Encaixando carinhosamente minha mão por entre sua pele calejada, conduziu-me até o caixão e eu ainda não aceitava a evidência. Virava a cabeça para quaisquer dos lados e ao redor eram pessoas abraçando-se, enxugando as lágrimas com os lenços e os tantos ramos de flores endereçados à capela. A família de Aline era realmente apreciada pelos conhecidos.
A única pessoa que realmente me abraçava no mundo morreu. Nossos segredos seriam trancados em uma silenciosa urna naquela tarde ensolarada. Aline adorava meditar olhando para o céu e me fazia entrar em seu embalo. Adolfo, típico moleque, assistia em silêncio aos sonhos verbalizados de nossa finada amiga.
-Tita, eu estava pensando... Vamos fazer nossa festa de 15 anos juntas?
-Mas eu só faço aniversário em novembro...
-Ué, eu posso aguentar até novembro e a gente celebra juntas, até porque seu aniversário de 15 anos vai cair em um domingo. Eu já imagino até como será nosso vestido. Adolfo, você vai ser o príncipe da Tita, né?
-Mas ainda falta muito tempo pra vocês fazerem 15 anos. – Adolfo se via obrigado a rir da situação
-Meu tio sempre diz que o quanto antes planejar, melhor.
-Eu quero um vestidinho rosa creme com forro e corselete. – avisei
-E eu quero um vestido azul igual ao da Cinderela no baile. Um dia, talvez... – ela se punha a dançar no gramado da escola – Um dia eu vou encontrar um príncipe bem lindo e vou viver uma história bem bonita de amor. Se eu não morar em um castelo, chego bem perto disso... O importante pra mim é ser amada porque minha mãe sempre diz a mim e ao meu irmão o quanto o amor faz de nós pessoas melhores. O amor verdadeiro, pelo menos... E a Cinderela passou o que passou, mas encontrou o verdadeiro amor. Eu acredito na força do bem, que no final de tudo há sempre uma esperança e Deus não abandona ninguém. No final o mal sempre vai pagar por tudo e quem é do bem vai conseguir ser feliz. – abraçando a árvore e brincando de se esconder – Pessoas como a Cássia só tem a nos ensinar.

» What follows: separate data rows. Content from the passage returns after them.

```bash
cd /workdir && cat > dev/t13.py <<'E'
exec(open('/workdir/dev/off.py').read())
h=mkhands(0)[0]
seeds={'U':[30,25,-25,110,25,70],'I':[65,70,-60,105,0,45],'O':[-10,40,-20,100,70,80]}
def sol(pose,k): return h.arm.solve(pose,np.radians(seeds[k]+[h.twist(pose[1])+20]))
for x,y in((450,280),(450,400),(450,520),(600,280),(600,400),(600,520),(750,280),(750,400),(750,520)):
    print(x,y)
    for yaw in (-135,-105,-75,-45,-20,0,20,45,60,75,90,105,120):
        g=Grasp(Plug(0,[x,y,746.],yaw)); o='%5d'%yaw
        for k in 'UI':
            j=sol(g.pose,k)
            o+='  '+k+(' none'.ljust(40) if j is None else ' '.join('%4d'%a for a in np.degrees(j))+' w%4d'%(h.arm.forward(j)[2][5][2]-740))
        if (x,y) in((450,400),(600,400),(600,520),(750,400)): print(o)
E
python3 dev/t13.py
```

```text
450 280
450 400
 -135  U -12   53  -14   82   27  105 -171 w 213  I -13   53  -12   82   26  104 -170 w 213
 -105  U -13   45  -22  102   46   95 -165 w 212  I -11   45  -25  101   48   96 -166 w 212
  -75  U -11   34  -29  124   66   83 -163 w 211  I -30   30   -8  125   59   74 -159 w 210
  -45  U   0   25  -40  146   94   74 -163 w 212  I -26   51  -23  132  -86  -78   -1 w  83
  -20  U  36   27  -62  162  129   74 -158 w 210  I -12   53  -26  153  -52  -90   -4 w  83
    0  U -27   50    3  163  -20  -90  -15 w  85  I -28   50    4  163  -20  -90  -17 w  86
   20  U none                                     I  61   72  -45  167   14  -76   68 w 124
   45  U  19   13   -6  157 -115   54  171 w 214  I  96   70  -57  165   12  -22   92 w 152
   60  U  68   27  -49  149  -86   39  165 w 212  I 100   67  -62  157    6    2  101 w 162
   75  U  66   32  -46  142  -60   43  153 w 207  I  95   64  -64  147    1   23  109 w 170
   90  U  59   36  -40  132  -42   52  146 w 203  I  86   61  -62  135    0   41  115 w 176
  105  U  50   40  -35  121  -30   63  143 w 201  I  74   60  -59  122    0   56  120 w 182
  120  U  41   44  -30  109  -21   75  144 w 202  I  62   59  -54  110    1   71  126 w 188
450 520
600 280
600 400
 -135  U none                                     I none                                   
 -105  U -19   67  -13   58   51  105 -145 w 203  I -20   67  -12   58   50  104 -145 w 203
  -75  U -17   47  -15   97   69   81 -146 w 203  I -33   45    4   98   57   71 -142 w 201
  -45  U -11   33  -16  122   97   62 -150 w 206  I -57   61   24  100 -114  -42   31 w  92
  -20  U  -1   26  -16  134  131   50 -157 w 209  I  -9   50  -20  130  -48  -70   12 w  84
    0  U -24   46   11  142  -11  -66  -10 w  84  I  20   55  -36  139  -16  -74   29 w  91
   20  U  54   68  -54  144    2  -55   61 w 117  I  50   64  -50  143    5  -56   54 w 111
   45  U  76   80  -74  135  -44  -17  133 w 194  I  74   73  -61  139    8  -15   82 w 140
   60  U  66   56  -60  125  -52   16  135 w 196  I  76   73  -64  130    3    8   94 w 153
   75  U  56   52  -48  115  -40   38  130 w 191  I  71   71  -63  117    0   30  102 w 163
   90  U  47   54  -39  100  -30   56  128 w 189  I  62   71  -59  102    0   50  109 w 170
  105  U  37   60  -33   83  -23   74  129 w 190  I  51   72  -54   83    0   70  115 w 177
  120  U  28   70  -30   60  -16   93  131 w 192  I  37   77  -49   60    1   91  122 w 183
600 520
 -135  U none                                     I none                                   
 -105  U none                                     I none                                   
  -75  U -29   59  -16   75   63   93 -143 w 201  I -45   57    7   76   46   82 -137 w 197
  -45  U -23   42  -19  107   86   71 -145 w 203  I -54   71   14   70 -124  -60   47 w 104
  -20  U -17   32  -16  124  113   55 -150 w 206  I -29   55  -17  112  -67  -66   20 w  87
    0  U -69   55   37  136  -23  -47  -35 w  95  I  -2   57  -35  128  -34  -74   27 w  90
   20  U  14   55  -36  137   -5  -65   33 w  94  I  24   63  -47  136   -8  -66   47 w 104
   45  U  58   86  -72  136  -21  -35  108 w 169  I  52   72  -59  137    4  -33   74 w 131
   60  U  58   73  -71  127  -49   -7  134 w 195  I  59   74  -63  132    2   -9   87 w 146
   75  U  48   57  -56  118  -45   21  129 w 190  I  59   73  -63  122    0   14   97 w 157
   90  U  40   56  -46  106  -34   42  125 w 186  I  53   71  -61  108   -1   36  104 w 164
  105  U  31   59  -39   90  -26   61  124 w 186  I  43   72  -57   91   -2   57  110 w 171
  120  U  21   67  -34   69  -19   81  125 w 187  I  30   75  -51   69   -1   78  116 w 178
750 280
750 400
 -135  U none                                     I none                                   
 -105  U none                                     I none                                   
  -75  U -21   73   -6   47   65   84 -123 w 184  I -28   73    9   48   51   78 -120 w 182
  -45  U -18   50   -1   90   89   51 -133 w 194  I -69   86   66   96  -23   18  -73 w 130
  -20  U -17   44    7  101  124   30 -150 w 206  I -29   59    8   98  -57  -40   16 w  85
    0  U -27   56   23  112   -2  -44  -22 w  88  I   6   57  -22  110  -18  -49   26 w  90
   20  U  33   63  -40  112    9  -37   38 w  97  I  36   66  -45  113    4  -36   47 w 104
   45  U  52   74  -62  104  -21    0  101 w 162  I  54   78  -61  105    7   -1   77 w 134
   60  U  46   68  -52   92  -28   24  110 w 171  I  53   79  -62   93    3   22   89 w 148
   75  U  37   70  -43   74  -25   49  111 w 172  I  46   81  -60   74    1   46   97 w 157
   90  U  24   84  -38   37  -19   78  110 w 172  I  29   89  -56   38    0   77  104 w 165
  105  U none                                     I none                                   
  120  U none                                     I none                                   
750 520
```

-Ah sim... Ensinar a como dar um soco na vadia cínica... – ironizei
-Cássia nos ensina a exercitar a paciência. Eu não a amo e sei que ela também não me suporta, mas retrucar os xingamentos é me rebaixar ao nível dela, mostrar que ela tem poder para me fazer mal e isso é algo que eu nunca vou permitir, ainda que ela nos faça todo mal do mundo.
Por mais que Cássia tentasse rebaixá-la, aquele sorriso gaiato nunca se desfazia por motivo algum. Aline preferia sonhar a revidar ofensas.
O acidente aconteceu por volta as 20h00min do domingo na altura da Serra do Mar e tudo por culpa de um maldito motorista bêbado. 2º estágio do luto: encontrar um culpado, uma justificativa, ainda que nada mais pudesse trazer minha amiga de volta.
Sentei-me em um banco de madeira e um tio de Aline, um senhor alto, um pouco barrigudo e com feições de avô me ofereceu uma garrafinha de água mineral e um xineque com farofa de cuca em cima.
-Precisa comer, criança. Deve estar faminta.
-Não obrigada, senhor. Não estou com fome.
-Aceite, por favor. Nice está preocupada. Não deve ter nem mesmo almoçado.
Se é que alguém que acabou de perder a melhor amiga conseguiria sentir fome.
Marianas Franco e Oliveira mesmo já não falando com Aline havia mais de ano compareceram ao funeral com suas respectivas mães e nós nos abraçamos, tivemos uma conversa superficial antes de as garotas passarem mal ao ver Aline no caixão.
Aline sentiu dor? Estaria dormindo para sempre? Para onde iria?
Em analogias imensas como a dor e o azul do céu, pus-me a imaginar como seria o paraíso, este muito mais feliz pela presença de Aline que poderia brincar com outras crianças, abraçar seu pai e conversar com Deus como ela tanto adorava. Ela era outro lindo anjo que viveu 13 anos iluminando a vida de todos aqueles que conhecia. Levava uma importante parte de mim, mas jamais seria esquecida.
Eu pretendia permanecer com Aline até muito depois do cortejo, até porque Nice queria que eu passasse a noite com ela. Entretanto, mamãe surgiu pouco antes de o padre chegar para realizar a extrema-unção e sem um pingo de remorso e compostura, me surpreendeu com uma chuva de tapas, chocando aos presentes no funeral, consternados o bastante para precisar ver aquela desequilibrada desrespeitando o momento de dor daquela gente, sobretudo meu. Também perdi alguém que amava.